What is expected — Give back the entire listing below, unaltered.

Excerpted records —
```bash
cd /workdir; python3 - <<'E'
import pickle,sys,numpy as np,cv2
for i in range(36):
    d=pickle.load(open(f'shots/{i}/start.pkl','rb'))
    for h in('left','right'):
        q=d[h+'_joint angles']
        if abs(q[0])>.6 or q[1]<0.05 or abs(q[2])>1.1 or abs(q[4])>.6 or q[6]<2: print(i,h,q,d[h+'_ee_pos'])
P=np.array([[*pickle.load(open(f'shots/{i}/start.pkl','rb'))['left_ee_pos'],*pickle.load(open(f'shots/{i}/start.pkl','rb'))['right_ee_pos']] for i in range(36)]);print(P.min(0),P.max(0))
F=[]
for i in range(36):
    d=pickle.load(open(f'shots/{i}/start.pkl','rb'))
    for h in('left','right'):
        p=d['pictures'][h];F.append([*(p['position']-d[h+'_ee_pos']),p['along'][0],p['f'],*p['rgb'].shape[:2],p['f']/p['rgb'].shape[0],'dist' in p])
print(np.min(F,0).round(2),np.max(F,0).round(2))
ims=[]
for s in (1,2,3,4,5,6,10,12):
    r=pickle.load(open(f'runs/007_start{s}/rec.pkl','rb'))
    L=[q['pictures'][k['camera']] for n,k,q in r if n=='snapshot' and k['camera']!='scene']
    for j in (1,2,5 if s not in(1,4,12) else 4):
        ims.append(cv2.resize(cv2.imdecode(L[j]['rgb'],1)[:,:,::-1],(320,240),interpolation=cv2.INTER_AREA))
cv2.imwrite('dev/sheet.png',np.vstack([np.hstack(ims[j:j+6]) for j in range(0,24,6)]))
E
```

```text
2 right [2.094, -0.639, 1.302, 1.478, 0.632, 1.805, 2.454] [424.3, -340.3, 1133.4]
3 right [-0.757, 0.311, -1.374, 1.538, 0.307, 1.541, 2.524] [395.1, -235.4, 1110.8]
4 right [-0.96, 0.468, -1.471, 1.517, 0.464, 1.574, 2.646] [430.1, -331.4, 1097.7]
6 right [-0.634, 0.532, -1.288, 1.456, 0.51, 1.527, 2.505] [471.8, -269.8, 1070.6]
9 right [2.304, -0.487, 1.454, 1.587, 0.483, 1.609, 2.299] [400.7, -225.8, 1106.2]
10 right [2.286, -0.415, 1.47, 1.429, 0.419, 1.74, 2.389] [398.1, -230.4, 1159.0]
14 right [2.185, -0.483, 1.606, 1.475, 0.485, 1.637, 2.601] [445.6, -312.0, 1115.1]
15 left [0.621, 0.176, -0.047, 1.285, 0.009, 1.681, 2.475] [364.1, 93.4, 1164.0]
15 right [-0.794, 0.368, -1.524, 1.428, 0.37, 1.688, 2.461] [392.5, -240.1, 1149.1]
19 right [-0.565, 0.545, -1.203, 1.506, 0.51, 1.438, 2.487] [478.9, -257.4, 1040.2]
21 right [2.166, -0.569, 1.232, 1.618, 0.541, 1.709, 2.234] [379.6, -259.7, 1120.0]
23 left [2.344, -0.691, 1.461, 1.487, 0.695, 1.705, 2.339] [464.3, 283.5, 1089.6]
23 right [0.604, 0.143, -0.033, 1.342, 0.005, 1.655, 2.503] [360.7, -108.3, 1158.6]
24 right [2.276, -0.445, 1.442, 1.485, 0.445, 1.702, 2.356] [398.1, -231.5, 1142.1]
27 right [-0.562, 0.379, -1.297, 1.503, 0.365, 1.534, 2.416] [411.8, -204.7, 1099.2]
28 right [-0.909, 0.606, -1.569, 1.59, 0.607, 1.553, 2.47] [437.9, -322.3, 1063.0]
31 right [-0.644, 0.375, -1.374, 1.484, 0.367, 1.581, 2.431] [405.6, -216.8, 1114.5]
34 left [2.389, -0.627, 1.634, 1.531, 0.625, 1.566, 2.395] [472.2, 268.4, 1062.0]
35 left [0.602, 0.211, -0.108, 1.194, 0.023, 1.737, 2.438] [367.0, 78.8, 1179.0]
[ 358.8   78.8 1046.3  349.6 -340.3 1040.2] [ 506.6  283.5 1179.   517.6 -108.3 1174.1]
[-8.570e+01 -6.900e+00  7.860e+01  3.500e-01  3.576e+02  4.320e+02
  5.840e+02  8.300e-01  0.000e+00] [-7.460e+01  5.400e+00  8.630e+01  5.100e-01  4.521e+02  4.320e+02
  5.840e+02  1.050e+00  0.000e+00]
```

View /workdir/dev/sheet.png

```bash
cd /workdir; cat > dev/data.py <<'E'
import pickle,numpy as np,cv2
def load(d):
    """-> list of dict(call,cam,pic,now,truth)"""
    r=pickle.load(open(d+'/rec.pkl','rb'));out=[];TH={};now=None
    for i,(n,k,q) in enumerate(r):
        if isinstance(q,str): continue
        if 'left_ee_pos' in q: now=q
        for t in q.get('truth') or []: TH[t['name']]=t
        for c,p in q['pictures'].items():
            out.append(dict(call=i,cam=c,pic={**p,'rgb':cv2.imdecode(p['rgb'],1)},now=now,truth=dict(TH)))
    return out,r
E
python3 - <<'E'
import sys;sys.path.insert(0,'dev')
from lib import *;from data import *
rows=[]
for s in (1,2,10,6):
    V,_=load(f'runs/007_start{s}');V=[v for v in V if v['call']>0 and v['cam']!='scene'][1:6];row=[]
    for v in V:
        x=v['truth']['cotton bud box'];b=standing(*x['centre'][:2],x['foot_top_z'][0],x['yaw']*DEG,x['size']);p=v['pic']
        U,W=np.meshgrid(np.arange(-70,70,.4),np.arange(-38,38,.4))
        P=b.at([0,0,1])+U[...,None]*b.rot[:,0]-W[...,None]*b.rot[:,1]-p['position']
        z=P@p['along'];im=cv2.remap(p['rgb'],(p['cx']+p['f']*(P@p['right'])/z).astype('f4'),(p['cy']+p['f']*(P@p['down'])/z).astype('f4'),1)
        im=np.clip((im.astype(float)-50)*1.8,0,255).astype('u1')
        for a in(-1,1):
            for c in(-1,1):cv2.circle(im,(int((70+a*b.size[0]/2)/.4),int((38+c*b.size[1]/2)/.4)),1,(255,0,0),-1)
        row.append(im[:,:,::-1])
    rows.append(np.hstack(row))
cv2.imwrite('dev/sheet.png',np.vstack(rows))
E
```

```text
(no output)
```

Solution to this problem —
```bash
cd /workdir; python3 - <<'E'
import pickle,sys,numpy as np,cv2
for i in range(36):
    d=pickle.load(open(f'shots/{i}/start.pkl','rb'))
    for h in('left','right'):
        q=d[h+'_joint angles']
        if abs(q[0])>.6 or q[1]<0.05 or abs(q[2])>1.1 or abs(q[4])>.6 or q[6]<2: print(i,h,q,d[h+'_ee_pos'])
P=np.array([[*pickle.load(open(f'shots/{i}/start.pkl','rb'))['left_ee_pos'],*pickle.load(open(f'shots/{i}/start.pkl','rb'))['right_ee_pos']] for i in range(36)]);print(P.min(0),P.max(0))
F=[]
for i in range(36):
    d=pickle.load(open(f'shots/{i}/start.pkl','rb'))
    for h in('left','right'):
        p=d['pictures'][h];F.append([*(p['position']-d[h+'_ee_pos']),p['along'][0],p['f'],*p['rgb'].shape[:2],p['f']/p['rgb'].shape[0],'dist' in p])
print(np.min(F,0).round(2),np.max(F,0).round(2))
ims=[]
for s in (1,2,3,4,5,6,10,12):
    r=pickle.load(open(f'runs/007_start{s}/rec.pkl','rb'))
    L=[q['pictures'][k['camera']] for n,k,q in r if n=='snapshot' and k['camera']!='scene']
    for j in (1,2,5 if s not in(1,4,12) else 4):
        ims.append(cv2.resize(cv2.imdecode(L[j]['rgb'],1)[:,:,::-1],(320,240),interpolation=cv2.INTER_AREA))
cv2.imwrite('dev/sheet.png',np.vstack([np.hstack(ims[j:j+6]) for j in range(0,24,6)]))
E
```

```text
2 right [2.094, -0.639, 1.302, 1.478, 0.632, 1.805, 2.454] [424.3, -340.3, 1133.4]
3 right [-0.757, 0.311, -1.374, 1.538, 0.307, 1.541, 2.524] [395.1, -235.4, 1110.8]
4 right [-0.96, 0.468, -1.471, 1.517, 0.464, 1.574, 2.646] [430.1, -331.4, 1097.7]
6 right [-0.634, 0.532, -1.288, 1.456, 0.51, 1.527, 2.505] [471.8, -269.8, 1070.6]
9 right [2.304, -0.487, 1.454, 1.587, 0.483, 1.609, 2.299] [400.7, -225.8, 1106.2]
10 right [2.286, -0.415, 1.47, 1.429, 0.419, 1.74, 2.389] [398.1, -230.4, 1159.0]
14 right [2.185, -0.483, 1.606, 1.475, 0.485, 1.637, 2.601] [445.6, -312.0, 1115.1]
15 left [0.621, 0.176, -0.047, 1.285, 0.009, 1.681, 2.475] [364.1, 93.4, 1164.0]
15 right [-0.794, 0.368, -1.524, 1.428, 0.37, 1.688, 2.461] [392.5, -240.1, 1149.1]
19 right [-0.565, 0.545, -1.203, 1.506, 0.51, 1.438, 2.487] [478.9, -257.4, 1040.2]
21 right [2.166, -0.569, 1.232, 1.618, 0.541, 1.709, 2.234] [379.6, -259.7, 1120.0]
23 left [2.344, -0.691, 1.461, 1.487, 0.695, 1.705, 2.339] [464.3, 283.5, 1089.6]
23 right [0.604, 0.143, -0.033, 1.342, 0.005, 1.655, 2.503] [360.7, -108.3, 1158.6]
24 right [2.276, -0.445, 1.442, 1.485, 0.445, 1.702, 2.356] [398.1, -231.5, 1142.1]
27 right [-0.562, 0.379, -1.297, 1.503, 0.365, 1.534, 2.416] [411.8, -204.7, 1099.2]
28 right [-0.909, 0.606, -1.569, 1.59, 0.607, 1.553, 2.47] [437.9, -322.3, 1063.0]
31 right [-0.644, 0.375, -1.374, 1.484, 0.367, 1.581, 2.431] [405.6, -216.8, 1114.5]
34 left [2.389, -0.627, 1.634, 1.531, 0.625, 1.566, 2.395] [472.2, 268.4, 1062.0]
35 left [0.602, 0.211, -0.108, 1.194, 0.023, 1.737, 2.438] [367.0, 78.8, 1179.0]
[ 358.8   78.8 1046.3  349.6 -340.3 1040.2] [ 506.6  283.5 1179.   517.6 -108.3 1174.1]
[-8.570e+01 -6.900e+00  7.860e+01  3.500e-01  3.576e+02  4.320e+02
  5.840e+02  8.300e-01  0.000e+00] [-7.460e+01  5.400e+00  8.630e+01  5.100e-01  4.521e+02  4.320e+02
  5.840e+02  1.050e+00  0.000e+00]
```

View /workdir/dev/sheet.png

```bash
cd /workdir; cat > dev/data.py <<'E'
import pickle,numpy as np,cv2
def load(d):
    """-> list of dict(call,cam,pic,now,truth)"""
    r=pickle.load(open(d+'/rec.pkl','rb'));out=[];TH={};now=None
    for i,(n,k,q) in enumerate(r):
        if isinstance(q,str): continue
        if 'left_ee_pos' in q: now=q
        for t in q.get('truth') or []: TH[t['name']]=t
        for c,p in q['pictures'].items():
            out.append(dict(call=i,cam=c,pic={**p,'rgb':cv2.imdecode(p['rgb'],1)},now=now,truth=dict(TH)))
    return out,r
E
python3 - <<'E'
import sys;sys.path.insert(0,'dev')
from lib import *;from data import *
rows=[]
for s in (1,2,10,6):
    V,_=load(f'runs/007_start{s}');V=[v for v in V if v['call']>0 and v['cam']!='scene'][1:6];row=[]
    for v in V:
        x=v['truth']['cotton bud box'];b=standing(*x['centre'][:2],x['foot_top_z'][0],x['yaw']*DEG,x['size']);p=v['pic']
        U,W=np.meshgrid(np.arange(-70,70,.4),np.arange(-38,38,.4))
        P=b.at([0,0,1])+U[...,None]*b.rot[:,0]-W[...,None]*b.rot[:,1]-p['position']
        z=P@p['along'];im=cv2.remap(p['rgb'],(p['cx']+p['f']*(P@p['right'])/z).astype('f4'),(p['cy']+p['f']*(P@p['down'])/z).astype('f4'),1)
        im=np.clip((im.astype(float)-50)*1.8,0,255).astype('u1')
        for a in(-1,1):
            for c in(-1,1):cv2.circle(im,(int((70+a*b.size[0]/2)/.4),int((38+c*b.size[1]/2)/.4)),1,(255,0,0),-1)
        row.append(im[:,:,::-1])
    rows.append(np.hstack(row))
cv2.imwrite('dev/sheet.png',np.vstack(rows))
E
```

```text
(no output)
```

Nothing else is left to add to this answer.